Proses sekularisasi berimplikasi pada transformasi institusi keagamaan secara keseluruhan. Ada kebutuhan untuk mensekulerkan lembaga-lembaga keagamaan. Ini berarti kurang penekanan pada kekuatan supranatural, kurangnya doktrin teologis, dan keinginan untuk berkompromi dengan kepercayaan dan nilai-nilai agama.

Lembaga keagamaan mengalami proses perubahan dalam konteks perubahan masyarakat. Dalam masyarakat modern yang sakral memiliki sedikit atau tidak ada tempat, bahwa masyarakat mengalami proses ‘desakrilisasi’. Ini berarti bahwa kekuatan supranatural tidak lagi dilihat sebagai pengendali dunia. Tindakan tidak diarahkan oleh keyakinan agama.

Orang-orang dalam masyarakat modern semakin memandang dunia dan kehidupan mereka sendiri tanpa memanfaatkan interpretasi agama. Akibatnya terjadi ‘sekularisasi kesadaran’. Berger berpendapat bahwa ‘variabel yang menentukan untuk sekularisasi adalah proses rasionalisasi’. Itulah prasyarat bagi setiap masyarakat industri modern.

Sekularisasi juga mengimplikasikan rasionalitas. Wilson berpendapat bahwa pandangan dunia yang rasional adalah energi agama. Ini didasarkan pada pengujian argumen dan keyakinan dengan prosedur rasional, pada penegasan kebenaran melalui faktor-faktor yang dapat diukur dan diukur secara objektif.

Agama didasarkan pada iman. Klaim kebenarannya tidak dapat diuji dengan prosedur rasional. Pandangan dunia yang rasional menolak iman yang menjadi dasar agama. Ini menghilangkan misteri, sihir dan otoritas agama.

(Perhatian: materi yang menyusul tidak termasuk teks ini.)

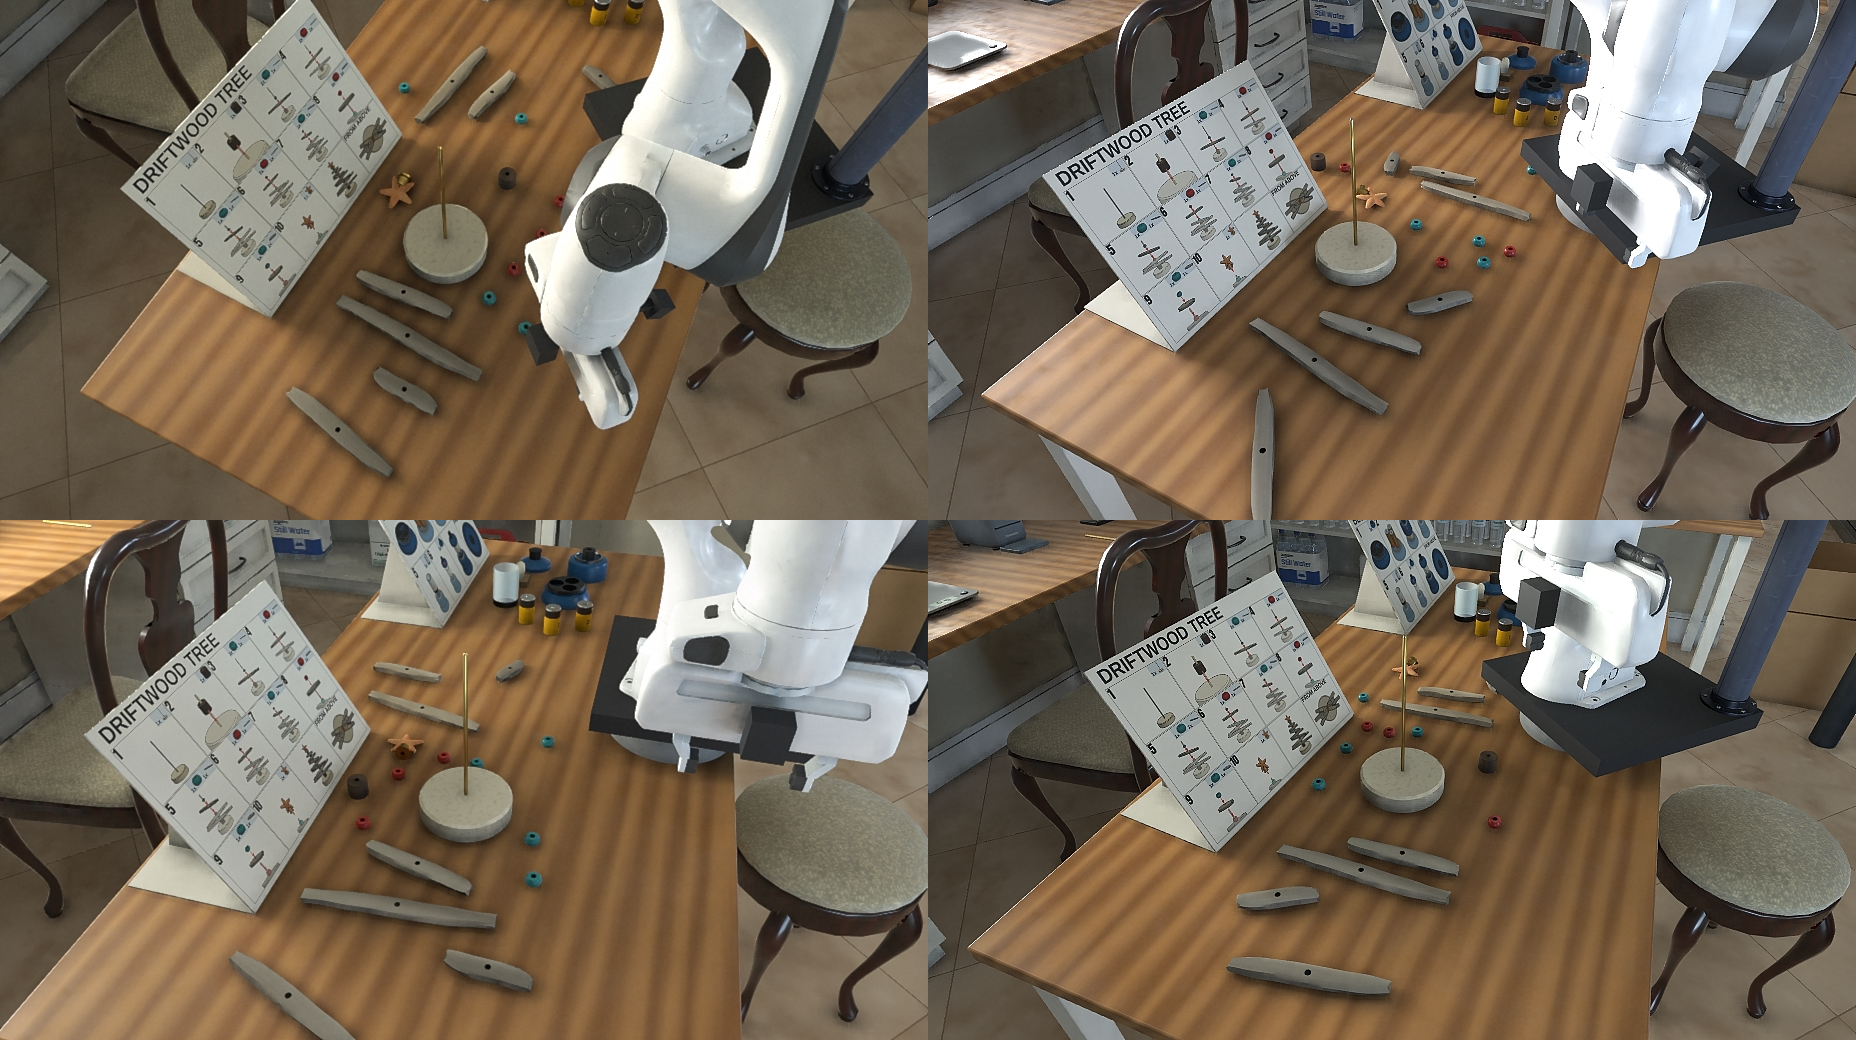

Seorang pria sekuler lebih menekankan pada hukum fisik daripada kekuatan supranatural.

Proses sekularisasi sebagai komponen terpenting dari proses modernisasi terjadi dalam berbagai bentuk di berbagai masyarakat kontemporer. Seperti modernisasi, proses ini baik dan diinginkan untuk kesejahteraan umat manusia. Akhirnya, itu adalah produk dan proses.